The passport has been credited with eliminating the wild blood-value swings associated with the 1990s and early 2000s. Zonneveld’s point, however, is that sophisticated practices designed to produce small, incremental changes can be hard to tease out from legitimate physiological variability when they stay within an athlete’s established range.

These techniques are discussed here to illustrate the ABP’s theoretical limitations; there is no suggestion that they are linked to Lazkano’s case, for which no details have been disclosed.
In Lazkano’s case, the UCI has not published which markers triggered the adverse profile finding, only that the anomalies spanned multiple seasons. That is typical for ABP proceedings and protects both the integrity of the process and the rider’s rights while expert review and any explanation from the athlete are assessed.
As standard in ABP cases, a provisional suspension is not a finding of guilt and the review process is ongoing.
Lazkano stated, “I have never used doping substances or prohibited methods... I will continue, with determination and transparency, to defend my name and professional dignity.”
Analysis, the ABP’s grey zones
Autologous microdosing is attractive to would-be cheats because it attempts to gain the oxygen-transport benefits of higher red cell mass without the obvious fingerprints of a foreign agent. The strategy, outlined at a high level by Zonneveld and Bos, aims to keep values such as haemoglobin concentration and reticulocyte percentage nudged but not spiked, thereby avoiding the large variations that trigger an Atypical Passport Finding. Microdosed EPO seeks a similar statistical camouflage by using very small amounts and careful timing, although analytical methods for recombinant EPO have advanced in recent years.

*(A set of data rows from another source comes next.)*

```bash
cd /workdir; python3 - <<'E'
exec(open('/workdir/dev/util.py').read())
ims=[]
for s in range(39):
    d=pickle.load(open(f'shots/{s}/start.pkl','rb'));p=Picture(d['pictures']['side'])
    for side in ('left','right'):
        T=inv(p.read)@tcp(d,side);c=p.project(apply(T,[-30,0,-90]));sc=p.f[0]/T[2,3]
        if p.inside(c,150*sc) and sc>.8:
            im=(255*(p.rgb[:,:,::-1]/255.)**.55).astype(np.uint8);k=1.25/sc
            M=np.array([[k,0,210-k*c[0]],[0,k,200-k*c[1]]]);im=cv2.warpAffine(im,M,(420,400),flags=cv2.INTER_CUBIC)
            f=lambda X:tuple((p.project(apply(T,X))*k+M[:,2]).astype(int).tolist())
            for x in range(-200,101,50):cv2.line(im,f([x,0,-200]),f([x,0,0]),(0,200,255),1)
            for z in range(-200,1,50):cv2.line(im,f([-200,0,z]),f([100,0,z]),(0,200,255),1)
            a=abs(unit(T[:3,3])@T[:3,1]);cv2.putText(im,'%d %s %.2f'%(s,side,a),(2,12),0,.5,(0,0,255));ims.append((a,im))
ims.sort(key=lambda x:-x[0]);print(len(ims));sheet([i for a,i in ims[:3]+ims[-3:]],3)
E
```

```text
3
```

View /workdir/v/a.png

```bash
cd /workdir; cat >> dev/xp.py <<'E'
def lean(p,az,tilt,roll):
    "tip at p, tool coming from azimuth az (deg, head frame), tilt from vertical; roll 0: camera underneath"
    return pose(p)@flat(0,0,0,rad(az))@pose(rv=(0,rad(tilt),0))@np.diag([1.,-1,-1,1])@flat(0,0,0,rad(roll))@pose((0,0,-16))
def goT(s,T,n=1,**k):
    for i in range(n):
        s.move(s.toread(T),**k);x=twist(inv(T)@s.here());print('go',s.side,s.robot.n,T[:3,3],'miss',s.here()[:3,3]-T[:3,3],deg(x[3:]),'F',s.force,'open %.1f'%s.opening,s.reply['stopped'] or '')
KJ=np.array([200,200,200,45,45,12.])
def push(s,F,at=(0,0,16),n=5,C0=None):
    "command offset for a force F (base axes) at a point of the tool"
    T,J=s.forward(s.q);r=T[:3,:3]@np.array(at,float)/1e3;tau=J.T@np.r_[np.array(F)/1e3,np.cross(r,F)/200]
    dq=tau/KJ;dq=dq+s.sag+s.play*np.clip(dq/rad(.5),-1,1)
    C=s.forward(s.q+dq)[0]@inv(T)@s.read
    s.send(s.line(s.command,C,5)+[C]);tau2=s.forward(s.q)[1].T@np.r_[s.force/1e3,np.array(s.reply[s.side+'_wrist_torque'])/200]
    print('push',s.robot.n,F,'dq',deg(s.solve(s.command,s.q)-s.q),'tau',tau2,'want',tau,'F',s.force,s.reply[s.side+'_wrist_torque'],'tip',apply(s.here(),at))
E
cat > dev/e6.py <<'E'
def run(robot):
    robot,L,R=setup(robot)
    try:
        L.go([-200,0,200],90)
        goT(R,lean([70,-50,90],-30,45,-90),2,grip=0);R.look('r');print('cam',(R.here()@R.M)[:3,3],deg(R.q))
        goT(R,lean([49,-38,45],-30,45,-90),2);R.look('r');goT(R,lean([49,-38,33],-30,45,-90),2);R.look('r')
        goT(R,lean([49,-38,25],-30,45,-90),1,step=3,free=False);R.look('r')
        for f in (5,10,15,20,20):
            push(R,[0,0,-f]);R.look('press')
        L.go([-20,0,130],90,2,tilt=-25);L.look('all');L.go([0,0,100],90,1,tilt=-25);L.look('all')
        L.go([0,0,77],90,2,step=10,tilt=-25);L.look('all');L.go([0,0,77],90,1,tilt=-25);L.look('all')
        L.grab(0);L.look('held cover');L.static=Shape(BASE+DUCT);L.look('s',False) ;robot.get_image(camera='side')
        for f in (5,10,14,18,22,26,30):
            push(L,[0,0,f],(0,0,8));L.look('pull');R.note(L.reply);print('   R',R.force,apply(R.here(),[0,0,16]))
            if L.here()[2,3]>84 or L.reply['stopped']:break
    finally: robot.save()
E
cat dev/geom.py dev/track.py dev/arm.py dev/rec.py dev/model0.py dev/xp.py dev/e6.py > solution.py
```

This is not to say the passport is obsolete. The haematological module’s longitudinal approach has been decisive in numerous sanctions and is widely seen by anti-doping scientists as a powerful deterrent. But the Lazkano affair underlines its limits. Where the signal-to-noise ratio is low, the system leans on cumulative patterns and expert interpretation, and that makes context crucial, from altitude exposure and illness to sampling conditions. It also explains why some ABP cases take months to move from a provisional suspension to a final decision, and why some profiles are ultimately deemed non-violations after rider explanations.
Two things can be true at once. The ABP has made the sport cleaner by erasing the extremes. It can also be probed at the margins by methods that avoid exogenous markers. That is the tension highlighted by Zonneveld’s “grey area” warning.